Operating mostly behind-the-scenes, the dysfunctional workings of science have spilled out into the public conscious in a big way.
A once sacred cow – untouchable ‘settled science’ in the industry was that depression’s cause was a brain chemical imbalance problem. The chemical?….Serotonin – and Big Pharma’s decades long answer was a class of chemicals called Selective Serotonin Reuptake Inhibitors (SSRIs).
A new analysis of the literature just published in the Journal Molecular Psychiatry, titled The serotonin theory of depression: a systematic umbrella review of the evidence looks at the principal relevant areas of research on the still influential serotonin hypothesis of depression.
The researchers write,
“The main areas of serotonin research provide no consistent evidence of there being an association between serotonin and depression, and no support for the hypothesis that depression is caused by lowered serotonin activity or concentrations.
They conclude with this final paragraph in their analysis:
“This review suggests that the huge research effort based on the serotonin hypothesis has not produced convincing evidence of a biochemical basis to depression. This is consistent with research on many other biological markers. We suggest it is time to acknowledge that the serotonin theory of depression is not empirically substantiated.”
At the same time, another bombshell has challenged research underpinning a dominant amyloid hypothesis of Alzheimer’s. The idea that plaques in brain tissue are a primary cause of these illnesses. Red flags were identified when the images from the pivotal 2006 research paper were reexamined by a 37 year old neuroscientist. The findings, writes Science.org, “…imply millions of federal dollars may have been misspent on the research—and much more on related efforts. Some Alzheimer’s experts now suspect Lesné’s studies have misdirected Alzheimer’s research for 16 years.”
Bad science has devastating consequences and it’s not just relegated to the areas of public health and medical research. Climate science is also in the midst of a long unraveling.
A ‘star’ marine ecologist from the University of Delaware has committed misconduct an internal investigation has found.
Marine ecologist Danielle Dixson committed fabrication and falsification in work on fish behavior and coral reefs. Many of her studies appeared to show Earth’s rising carbon dioxide (CO2) levels can have dramatic effects.
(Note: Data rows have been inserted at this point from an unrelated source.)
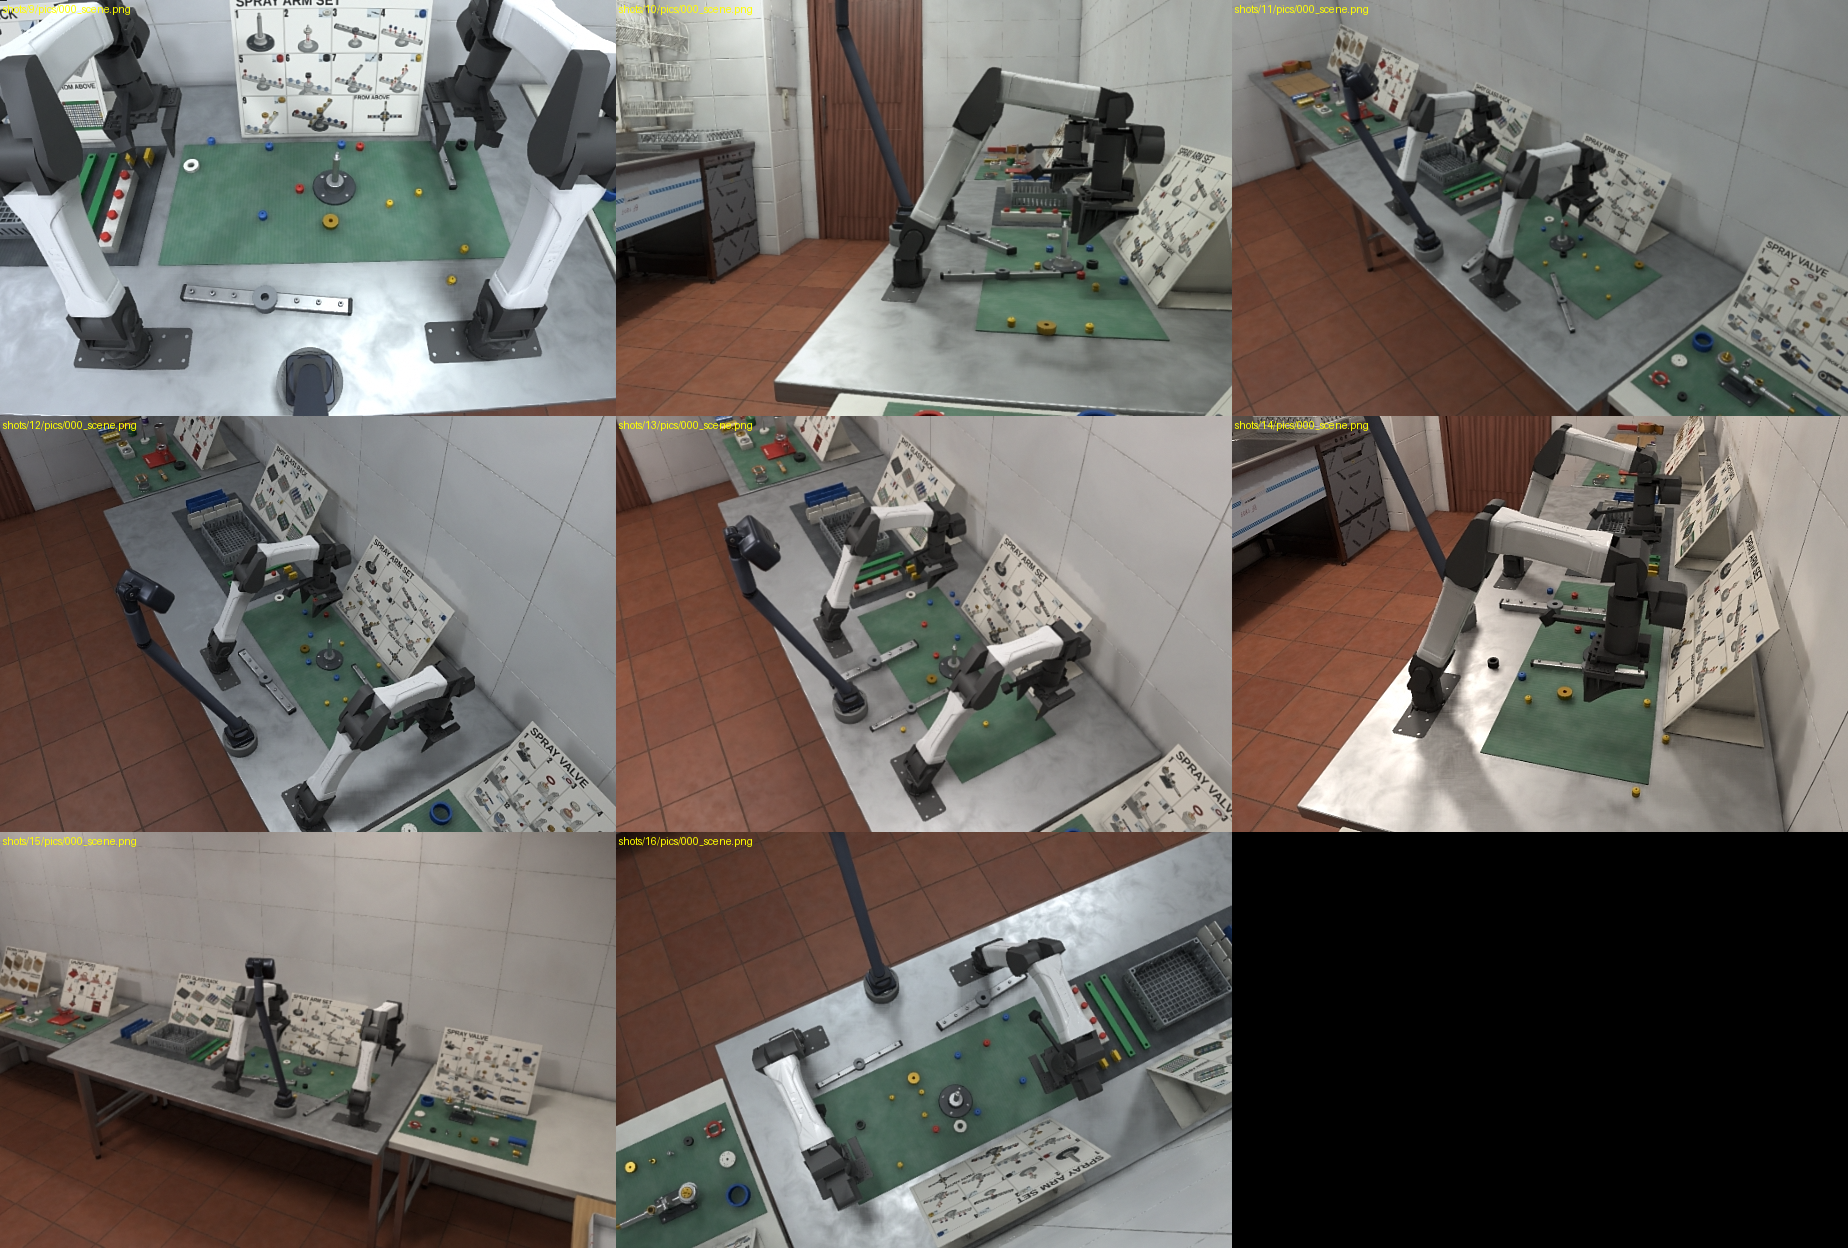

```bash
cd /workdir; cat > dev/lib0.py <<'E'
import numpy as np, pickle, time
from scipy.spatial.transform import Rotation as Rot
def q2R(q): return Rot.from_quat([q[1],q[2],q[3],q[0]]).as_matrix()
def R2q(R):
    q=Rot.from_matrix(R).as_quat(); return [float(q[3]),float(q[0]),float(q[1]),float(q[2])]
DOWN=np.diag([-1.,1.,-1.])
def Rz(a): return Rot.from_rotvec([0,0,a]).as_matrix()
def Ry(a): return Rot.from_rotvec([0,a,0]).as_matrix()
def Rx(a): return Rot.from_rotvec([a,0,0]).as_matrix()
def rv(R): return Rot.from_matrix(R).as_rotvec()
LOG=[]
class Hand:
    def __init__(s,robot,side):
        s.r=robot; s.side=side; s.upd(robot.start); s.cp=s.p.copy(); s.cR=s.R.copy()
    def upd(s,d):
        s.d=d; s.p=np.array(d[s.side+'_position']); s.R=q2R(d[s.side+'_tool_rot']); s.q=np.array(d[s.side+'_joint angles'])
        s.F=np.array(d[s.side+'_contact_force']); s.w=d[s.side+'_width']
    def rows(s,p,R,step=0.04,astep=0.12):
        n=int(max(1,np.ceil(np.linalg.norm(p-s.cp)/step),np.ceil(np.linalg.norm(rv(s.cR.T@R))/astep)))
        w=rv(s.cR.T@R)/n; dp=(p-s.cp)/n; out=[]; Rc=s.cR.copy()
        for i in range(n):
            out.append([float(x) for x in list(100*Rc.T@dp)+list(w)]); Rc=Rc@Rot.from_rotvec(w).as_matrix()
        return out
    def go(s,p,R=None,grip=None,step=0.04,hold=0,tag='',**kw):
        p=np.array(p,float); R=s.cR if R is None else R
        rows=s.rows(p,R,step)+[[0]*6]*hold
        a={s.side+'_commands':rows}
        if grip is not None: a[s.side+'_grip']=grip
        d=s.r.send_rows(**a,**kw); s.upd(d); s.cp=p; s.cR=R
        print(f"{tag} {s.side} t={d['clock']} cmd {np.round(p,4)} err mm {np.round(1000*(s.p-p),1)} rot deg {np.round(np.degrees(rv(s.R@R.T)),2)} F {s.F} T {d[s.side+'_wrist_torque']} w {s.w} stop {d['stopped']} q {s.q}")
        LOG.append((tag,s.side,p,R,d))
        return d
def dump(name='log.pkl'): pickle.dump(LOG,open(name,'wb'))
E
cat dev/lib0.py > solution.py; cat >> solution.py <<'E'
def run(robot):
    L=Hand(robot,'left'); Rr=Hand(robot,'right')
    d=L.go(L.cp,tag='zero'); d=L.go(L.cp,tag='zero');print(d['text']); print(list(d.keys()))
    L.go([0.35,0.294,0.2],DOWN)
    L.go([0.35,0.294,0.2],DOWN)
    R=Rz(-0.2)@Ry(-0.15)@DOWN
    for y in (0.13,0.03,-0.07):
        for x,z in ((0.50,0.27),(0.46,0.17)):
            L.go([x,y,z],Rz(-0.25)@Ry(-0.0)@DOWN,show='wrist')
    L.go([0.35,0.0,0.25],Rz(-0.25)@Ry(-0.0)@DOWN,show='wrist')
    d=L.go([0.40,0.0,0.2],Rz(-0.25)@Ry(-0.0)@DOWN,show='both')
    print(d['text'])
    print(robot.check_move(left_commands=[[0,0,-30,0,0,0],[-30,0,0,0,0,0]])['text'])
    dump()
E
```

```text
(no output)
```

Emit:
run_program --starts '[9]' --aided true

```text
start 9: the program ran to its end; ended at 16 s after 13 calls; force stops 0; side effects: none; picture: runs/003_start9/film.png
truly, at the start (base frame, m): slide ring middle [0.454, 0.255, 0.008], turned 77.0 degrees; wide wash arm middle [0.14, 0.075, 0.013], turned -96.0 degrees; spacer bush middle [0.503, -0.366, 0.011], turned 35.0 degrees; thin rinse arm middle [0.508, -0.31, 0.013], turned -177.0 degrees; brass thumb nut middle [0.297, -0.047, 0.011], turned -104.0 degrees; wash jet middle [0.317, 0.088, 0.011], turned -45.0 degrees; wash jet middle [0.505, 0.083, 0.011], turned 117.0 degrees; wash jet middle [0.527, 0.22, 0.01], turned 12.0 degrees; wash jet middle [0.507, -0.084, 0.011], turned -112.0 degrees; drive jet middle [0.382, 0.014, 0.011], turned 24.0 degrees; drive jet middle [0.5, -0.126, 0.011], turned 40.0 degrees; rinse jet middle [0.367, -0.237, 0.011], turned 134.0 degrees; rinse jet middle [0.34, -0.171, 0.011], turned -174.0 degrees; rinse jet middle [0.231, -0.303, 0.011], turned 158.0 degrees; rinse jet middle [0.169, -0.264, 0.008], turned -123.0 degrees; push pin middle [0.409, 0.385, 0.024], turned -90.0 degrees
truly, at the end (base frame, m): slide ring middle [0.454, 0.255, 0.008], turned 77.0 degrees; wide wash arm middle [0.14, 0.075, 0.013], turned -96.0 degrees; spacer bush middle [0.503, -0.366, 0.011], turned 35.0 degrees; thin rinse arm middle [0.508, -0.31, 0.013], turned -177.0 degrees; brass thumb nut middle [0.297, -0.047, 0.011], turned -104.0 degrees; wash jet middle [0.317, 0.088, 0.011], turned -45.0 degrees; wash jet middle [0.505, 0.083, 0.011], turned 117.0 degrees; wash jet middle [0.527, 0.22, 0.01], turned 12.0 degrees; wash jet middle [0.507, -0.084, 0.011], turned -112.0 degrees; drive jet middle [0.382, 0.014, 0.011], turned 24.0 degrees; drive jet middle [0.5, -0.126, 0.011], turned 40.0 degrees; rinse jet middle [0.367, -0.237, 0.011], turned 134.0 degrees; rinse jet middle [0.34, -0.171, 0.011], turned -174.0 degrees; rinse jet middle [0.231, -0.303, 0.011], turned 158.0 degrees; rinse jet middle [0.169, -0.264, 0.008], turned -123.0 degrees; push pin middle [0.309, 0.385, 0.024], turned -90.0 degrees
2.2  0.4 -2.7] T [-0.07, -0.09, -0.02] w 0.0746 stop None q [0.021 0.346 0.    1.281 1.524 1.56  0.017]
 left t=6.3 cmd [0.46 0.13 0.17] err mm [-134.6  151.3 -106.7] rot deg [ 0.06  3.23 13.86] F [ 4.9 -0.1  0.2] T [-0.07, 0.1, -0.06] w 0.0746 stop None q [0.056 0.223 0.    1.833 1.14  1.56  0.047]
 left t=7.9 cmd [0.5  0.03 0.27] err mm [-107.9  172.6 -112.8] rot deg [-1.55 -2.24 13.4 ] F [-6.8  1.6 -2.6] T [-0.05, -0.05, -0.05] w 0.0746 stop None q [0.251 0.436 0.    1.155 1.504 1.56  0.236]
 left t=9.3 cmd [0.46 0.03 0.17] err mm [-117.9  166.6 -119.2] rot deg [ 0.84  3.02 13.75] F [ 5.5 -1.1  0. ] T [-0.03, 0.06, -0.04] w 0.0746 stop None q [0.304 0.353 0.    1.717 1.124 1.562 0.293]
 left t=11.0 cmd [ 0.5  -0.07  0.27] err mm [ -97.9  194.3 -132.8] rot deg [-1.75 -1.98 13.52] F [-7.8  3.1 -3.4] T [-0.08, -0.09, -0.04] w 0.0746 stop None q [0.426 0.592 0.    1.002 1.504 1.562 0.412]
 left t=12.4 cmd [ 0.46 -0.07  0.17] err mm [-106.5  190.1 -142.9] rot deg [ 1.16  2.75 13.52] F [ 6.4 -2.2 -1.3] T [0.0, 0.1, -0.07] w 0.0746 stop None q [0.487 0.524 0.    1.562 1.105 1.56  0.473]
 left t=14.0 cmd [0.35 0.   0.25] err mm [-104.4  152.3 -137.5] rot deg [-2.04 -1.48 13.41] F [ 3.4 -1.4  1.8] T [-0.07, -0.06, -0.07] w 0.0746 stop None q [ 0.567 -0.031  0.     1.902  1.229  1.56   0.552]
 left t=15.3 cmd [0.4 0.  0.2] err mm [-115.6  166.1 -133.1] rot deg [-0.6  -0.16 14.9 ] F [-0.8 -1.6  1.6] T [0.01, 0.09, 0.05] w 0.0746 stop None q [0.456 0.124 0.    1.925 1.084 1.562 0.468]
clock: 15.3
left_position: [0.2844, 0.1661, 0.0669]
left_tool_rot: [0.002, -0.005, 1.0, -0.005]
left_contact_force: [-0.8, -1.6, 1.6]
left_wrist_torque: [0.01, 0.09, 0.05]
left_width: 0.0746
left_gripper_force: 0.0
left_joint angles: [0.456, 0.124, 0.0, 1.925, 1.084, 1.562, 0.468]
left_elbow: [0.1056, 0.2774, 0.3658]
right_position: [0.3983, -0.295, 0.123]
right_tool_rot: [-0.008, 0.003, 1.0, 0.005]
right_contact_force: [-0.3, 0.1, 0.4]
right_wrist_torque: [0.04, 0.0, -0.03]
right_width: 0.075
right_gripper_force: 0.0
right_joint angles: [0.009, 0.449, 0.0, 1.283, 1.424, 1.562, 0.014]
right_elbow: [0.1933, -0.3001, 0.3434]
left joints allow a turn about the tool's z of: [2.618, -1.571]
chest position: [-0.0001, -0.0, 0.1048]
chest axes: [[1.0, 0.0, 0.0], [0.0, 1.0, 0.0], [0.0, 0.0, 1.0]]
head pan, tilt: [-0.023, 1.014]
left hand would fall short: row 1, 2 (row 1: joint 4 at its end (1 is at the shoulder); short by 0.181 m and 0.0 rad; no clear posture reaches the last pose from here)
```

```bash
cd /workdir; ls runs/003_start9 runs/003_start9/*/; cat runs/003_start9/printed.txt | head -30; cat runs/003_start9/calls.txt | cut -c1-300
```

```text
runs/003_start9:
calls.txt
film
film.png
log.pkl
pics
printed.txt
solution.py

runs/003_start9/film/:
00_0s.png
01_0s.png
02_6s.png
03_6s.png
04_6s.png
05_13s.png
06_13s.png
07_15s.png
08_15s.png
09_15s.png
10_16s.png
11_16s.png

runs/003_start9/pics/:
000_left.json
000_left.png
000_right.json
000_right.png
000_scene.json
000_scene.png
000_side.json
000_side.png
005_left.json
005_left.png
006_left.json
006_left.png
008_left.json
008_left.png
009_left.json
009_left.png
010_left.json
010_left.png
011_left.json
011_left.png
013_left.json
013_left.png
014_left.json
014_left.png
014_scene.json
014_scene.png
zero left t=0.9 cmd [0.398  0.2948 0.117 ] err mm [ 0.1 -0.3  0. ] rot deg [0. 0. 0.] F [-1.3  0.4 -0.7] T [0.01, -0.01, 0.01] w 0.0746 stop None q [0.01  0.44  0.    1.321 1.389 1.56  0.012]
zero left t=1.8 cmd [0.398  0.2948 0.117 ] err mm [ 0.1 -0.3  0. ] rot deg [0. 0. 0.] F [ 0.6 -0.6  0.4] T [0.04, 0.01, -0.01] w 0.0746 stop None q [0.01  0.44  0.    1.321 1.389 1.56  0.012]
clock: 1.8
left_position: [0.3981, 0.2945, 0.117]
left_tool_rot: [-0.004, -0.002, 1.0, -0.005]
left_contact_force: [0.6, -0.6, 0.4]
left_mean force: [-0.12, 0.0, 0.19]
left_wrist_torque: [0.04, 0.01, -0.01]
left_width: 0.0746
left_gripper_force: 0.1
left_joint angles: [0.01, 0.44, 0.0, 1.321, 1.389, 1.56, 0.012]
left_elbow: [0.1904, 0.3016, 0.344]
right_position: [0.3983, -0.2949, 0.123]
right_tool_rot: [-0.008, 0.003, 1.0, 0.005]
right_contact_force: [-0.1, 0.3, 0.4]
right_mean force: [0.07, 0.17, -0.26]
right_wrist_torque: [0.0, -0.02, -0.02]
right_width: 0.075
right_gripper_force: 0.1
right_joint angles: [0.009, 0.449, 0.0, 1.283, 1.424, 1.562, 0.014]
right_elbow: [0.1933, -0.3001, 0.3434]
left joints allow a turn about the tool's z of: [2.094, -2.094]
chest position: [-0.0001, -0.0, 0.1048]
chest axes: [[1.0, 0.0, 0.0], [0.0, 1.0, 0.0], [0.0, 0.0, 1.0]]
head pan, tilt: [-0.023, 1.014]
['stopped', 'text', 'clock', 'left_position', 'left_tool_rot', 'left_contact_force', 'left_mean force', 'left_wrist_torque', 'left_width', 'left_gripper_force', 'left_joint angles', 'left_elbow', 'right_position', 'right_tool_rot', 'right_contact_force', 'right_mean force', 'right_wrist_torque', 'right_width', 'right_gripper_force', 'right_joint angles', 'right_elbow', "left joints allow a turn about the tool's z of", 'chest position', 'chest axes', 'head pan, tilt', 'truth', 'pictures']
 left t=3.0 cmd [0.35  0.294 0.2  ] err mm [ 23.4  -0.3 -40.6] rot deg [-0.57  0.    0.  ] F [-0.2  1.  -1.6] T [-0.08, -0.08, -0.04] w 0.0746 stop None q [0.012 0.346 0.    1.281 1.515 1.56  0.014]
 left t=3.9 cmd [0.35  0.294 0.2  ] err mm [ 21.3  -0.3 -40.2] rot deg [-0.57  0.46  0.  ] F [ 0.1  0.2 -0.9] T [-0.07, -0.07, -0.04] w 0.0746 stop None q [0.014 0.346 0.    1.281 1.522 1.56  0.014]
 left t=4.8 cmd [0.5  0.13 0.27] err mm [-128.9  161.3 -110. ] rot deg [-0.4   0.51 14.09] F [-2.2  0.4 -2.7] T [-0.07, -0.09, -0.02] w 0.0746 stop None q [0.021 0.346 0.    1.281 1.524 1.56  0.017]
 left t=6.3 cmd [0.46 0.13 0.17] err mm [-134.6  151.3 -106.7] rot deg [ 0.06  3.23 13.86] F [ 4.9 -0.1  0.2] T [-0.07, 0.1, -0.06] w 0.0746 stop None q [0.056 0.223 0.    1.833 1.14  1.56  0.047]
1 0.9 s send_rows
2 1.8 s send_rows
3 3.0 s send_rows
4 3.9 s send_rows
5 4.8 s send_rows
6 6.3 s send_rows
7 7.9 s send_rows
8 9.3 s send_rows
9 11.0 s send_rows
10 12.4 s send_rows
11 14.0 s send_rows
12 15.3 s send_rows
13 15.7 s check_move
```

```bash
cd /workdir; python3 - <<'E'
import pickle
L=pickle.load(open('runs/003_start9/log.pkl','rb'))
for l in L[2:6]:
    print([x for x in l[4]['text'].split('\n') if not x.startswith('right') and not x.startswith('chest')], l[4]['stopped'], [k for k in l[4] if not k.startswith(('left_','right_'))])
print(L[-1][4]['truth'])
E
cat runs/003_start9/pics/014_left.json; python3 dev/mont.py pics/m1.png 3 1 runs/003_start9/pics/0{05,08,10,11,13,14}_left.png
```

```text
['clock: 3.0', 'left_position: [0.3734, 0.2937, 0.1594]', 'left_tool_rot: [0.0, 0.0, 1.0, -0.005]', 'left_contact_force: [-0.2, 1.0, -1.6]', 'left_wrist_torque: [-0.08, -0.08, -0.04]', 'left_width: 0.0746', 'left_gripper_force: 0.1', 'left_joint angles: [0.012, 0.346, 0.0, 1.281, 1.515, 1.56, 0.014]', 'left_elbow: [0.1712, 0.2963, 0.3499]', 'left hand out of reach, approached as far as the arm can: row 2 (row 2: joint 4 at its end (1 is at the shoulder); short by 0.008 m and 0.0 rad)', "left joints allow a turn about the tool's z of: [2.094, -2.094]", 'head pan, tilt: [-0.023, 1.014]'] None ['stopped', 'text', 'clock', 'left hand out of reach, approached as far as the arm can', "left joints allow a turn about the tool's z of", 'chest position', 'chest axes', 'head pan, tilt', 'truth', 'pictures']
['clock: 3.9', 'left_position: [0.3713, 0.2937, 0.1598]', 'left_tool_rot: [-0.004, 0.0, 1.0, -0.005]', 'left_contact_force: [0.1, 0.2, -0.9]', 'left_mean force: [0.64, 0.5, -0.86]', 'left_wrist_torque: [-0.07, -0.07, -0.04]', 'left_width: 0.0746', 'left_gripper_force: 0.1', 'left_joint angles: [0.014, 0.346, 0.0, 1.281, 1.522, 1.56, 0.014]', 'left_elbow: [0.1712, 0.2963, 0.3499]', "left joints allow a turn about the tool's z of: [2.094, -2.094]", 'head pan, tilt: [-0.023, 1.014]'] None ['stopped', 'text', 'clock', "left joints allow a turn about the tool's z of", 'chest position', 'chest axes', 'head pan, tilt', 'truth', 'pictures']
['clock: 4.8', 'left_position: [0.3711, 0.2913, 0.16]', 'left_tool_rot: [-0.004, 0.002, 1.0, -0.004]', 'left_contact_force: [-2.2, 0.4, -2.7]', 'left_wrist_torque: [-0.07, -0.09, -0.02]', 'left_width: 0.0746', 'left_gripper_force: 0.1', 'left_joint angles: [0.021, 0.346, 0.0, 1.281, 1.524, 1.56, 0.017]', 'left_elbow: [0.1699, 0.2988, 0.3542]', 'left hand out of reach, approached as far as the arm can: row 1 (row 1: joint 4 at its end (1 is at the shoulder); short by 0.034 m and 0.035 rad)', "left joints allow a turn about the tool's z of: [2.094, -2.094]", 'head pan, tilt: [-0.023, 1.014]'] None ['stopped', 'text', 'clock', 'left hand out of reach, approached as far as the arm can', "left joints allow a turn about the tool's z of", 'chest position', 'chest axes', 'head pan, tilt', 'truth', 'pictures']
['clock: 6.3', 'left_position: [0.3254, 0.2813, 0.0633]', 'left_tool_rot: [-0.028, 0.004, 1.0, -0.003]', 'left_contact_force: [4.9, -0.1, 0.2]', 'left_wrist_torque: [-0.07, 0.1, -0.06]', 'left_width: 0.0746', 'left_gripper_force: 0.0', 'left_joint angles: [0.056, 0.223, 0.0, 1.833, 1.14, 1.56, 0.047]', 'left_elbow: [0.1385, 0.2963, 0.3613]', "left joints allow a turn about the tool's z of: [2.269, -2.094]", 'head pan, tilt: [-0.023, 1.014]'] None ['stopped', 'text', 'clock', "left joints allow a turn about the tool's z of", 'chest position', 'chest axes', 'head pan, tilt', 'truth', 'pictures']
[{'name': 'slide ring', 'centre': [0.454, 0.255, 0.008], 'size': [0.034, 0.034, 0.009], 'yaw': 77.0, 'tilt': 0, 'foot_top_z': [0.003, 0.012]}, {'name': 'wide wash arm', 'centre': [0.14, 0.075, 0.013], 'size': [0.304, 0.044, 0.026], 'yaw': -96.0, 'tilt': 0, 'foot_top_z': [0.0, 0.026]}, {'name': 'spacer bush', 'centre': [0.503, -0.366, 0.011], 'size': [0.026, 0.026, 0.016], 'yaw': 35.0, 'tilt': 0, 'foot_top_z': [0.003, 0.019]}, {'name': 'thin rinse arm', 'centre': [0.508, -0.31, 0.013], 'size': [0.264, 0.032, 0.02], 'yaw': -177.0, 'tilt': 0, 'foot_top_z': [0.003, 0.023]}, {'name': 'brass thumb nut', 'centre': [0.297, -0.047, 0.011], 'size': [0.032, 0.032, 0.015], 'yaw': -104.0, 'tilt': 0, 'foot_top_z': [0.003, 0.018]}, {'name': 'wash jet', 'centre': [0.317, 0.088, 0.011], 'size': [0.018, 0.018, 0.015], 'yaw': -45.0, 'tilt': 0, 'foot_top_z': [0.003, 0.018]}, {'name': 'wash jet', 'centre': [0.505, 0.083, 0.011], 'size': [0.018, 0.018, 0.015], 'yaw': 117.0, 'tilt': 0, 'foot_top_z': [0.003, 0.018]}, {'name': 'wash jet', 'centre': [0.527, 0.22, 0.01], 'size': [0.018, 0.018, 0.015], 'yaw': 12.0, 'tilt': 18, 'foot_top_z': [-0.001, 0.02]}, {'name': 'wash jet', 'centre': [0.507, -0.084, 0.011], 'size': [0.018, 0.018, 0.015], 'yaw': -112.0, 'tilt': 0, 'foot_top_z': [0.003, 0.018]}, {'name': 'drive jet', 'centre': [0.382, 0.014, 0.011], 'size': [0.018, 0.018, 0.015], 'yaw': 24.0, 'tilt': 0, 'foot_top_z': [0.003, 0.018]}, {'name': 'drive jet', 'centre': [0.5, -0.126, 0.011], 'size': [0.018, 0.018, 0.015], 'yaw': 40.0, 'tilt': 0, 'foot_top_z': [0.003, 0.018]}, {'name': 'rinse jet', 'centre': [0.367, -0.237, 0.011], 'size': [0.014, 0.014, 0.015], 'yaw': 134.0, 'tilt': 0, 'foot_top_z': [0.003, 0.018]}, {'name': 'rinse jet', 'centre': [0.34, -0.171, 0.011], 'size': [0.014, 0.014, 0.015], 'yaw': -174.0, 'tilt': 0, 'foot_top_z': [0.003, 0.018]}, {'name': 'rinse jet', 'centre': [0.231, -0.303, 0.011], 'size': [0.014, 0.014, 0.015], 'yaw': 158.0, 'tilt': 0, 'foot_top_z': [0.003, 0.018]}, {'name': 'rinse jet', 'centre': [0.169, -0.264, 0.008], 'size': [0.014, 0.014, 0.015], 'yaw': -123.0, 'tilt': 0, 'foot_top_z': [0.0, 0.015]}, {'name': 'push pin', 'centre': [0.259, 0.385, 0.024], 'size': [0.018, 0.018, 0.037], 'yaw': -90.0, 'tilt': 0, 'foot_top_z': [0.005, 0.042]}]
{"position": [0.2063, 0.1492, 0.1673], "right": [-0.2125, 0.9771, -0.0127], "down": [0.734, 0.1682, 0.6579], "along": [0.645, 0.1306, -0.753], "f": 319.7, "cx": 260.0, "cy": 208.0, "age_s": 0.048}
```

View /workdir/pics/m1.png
Another blow, beyond the CDC’s recent admission of failure, was just delivered to the U.S. government’s public trust. Again, in the area of climate science reaching all the way to the White House and Biden Administration.
Jane Lubchenco, first deputy director of climate and environment in the White House Office of Science and Technology Policy and Co-chair of the White House’s Scientific Integrity Task Force was just barred from work at The National Academy of Sciences for five years.
In her research last year, Lubchenco used old data to overestimate the potential of expanding global marine protected area coverage – think government net-zero emissions-type land grab similar to what’s happening to the farmers in the Netherlands…but in the ocean.
Oh yeah, and one of the co-authors on the paper was her brother-in-law.
How deep of a hit will public trust take as scientific misconduct continues to be exposed? How much of what we’ve been led to believe was wrong?